Se metió entre las cobijas decidido a no pensar más en el asunto y durmió, esta vez mucho más tranquilo y complacido con su decisión de no desatender más el caso. Metería a Holly a la cárcel durante muchos años, y si ese Samuel en verdad resultaba ser un cómplice, también a él le aguardaba mucho tiempo confinado en una oscura celda.



El rubio tomó un taxi apenas logró ponerse en pie y volver a la realidad de que se encontraba tirado en la acera y lamentándose como un crío. En el auto, se abrazó con furor, tratando de deshacerse del frío brutal que lo inundó por completo, pero era imposible, el frío provenía de lo más profundo de su interior.

—¿Se encuentra bien? —le preguntó el hombre calvo, echando un breve vistazo hacia atrás. Samuel lo miró. Solo era distinguible la nariz aguileña del conductor.

—En realidad no.

—¿No desea que lo lleve a un hospital?

—Descuide —susurró, echando la vista a los charcos de agua que el auto, en su recorrido, levantaba con violencia—, no podrían ayudarme.

El conductor no dijo más, pero volteaba a verlo a cada instante, quizás temeroso con la idea de que fuese a desplomarse ahí mismo.


Samuel bajó del auto con una mirada fría y cansada. Apenas si levantaba los pies del suelo y su andar desgarbado hacía pensar en una especie de zombi que en esos momentos fue tragado por la oscuridad de la imponente casona. Subió con paso lento las enormes escaleras sin siquiera tomarse la molestia para encender una sola luz. Una vez en la recámara principal, se dejó caer en la cama.

No obstante, su cuerpo se dobló de modo fugaz debido al objeto que interrumpió su suave caída, y las manos de Samuel lo buscaron con desesperación para poder al fin descansar—o al menos intentarlo—, los blancos dedos se sujetaron a un cuaderno.

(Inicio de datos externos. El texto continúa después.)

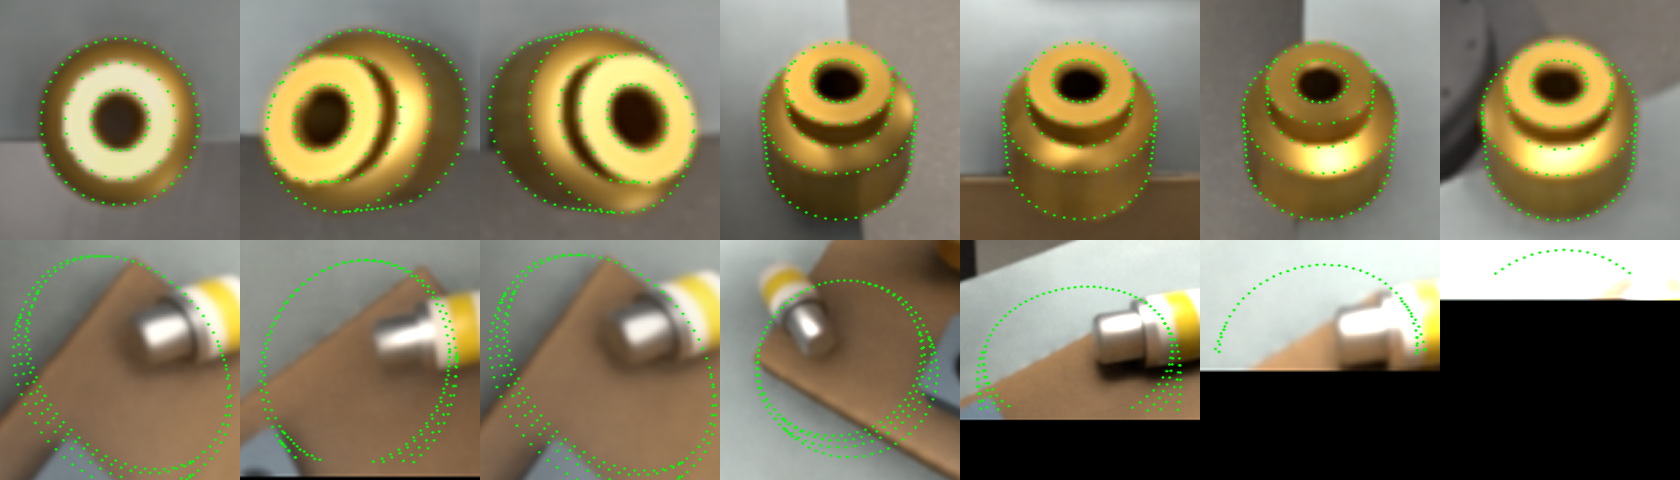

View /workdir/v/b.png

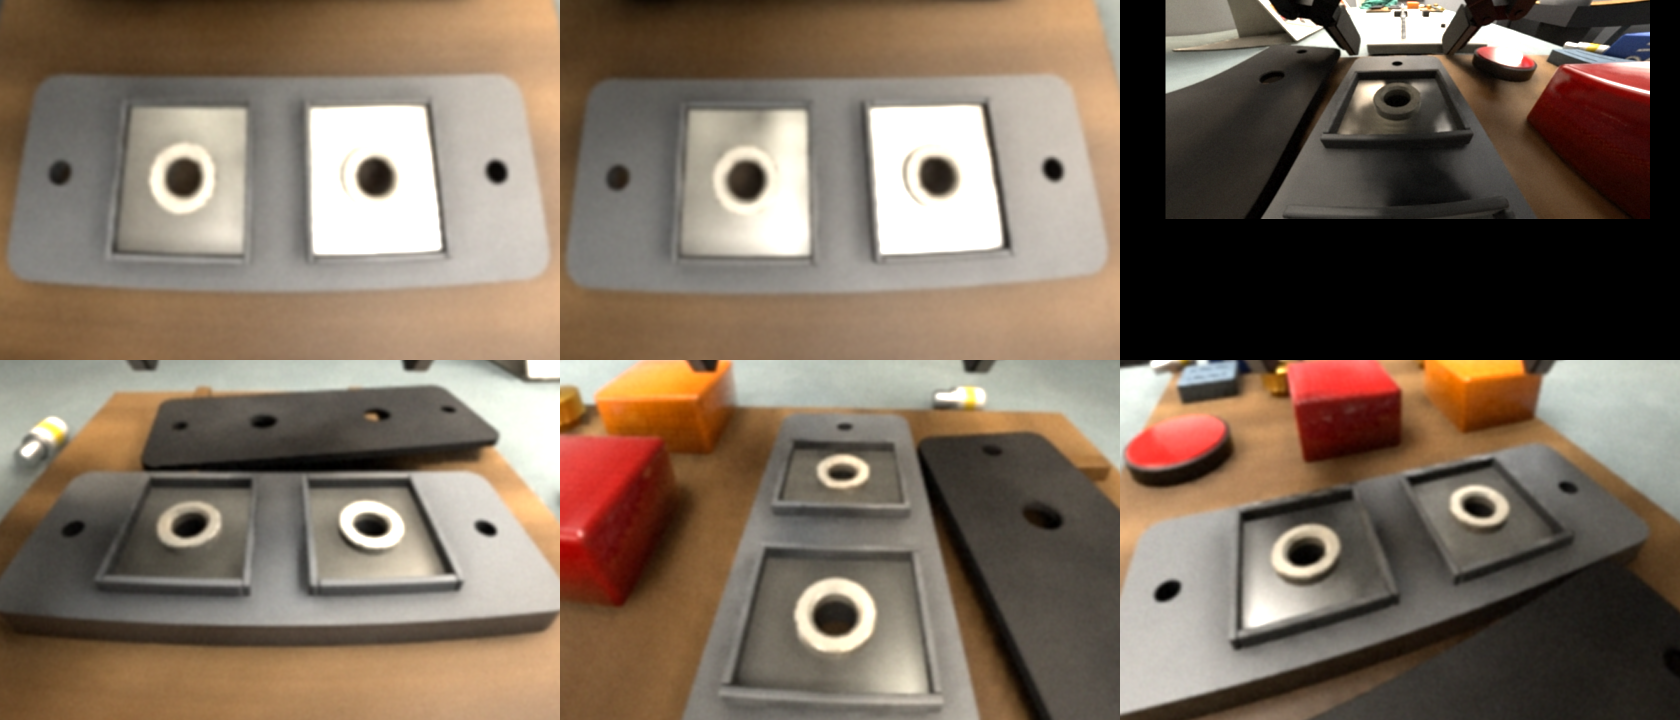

—¡Maldita sea! —exclamó este, atónito al acercar la libreta a sus ojos.

Efectivamente, era el diario que apenas una hora atrás había dejado abandonado en el pavimento, frente a aquella cosa que se había aparecido ante él.

Lo arrojó al suelo, llevándose acto seguido las manos al rostro de modo desesperado. No sabía qué diablos hacer para librarse de aquel maldito cuaderno, ni del tormentoso pasado que se encontraba narrado en sus páginas.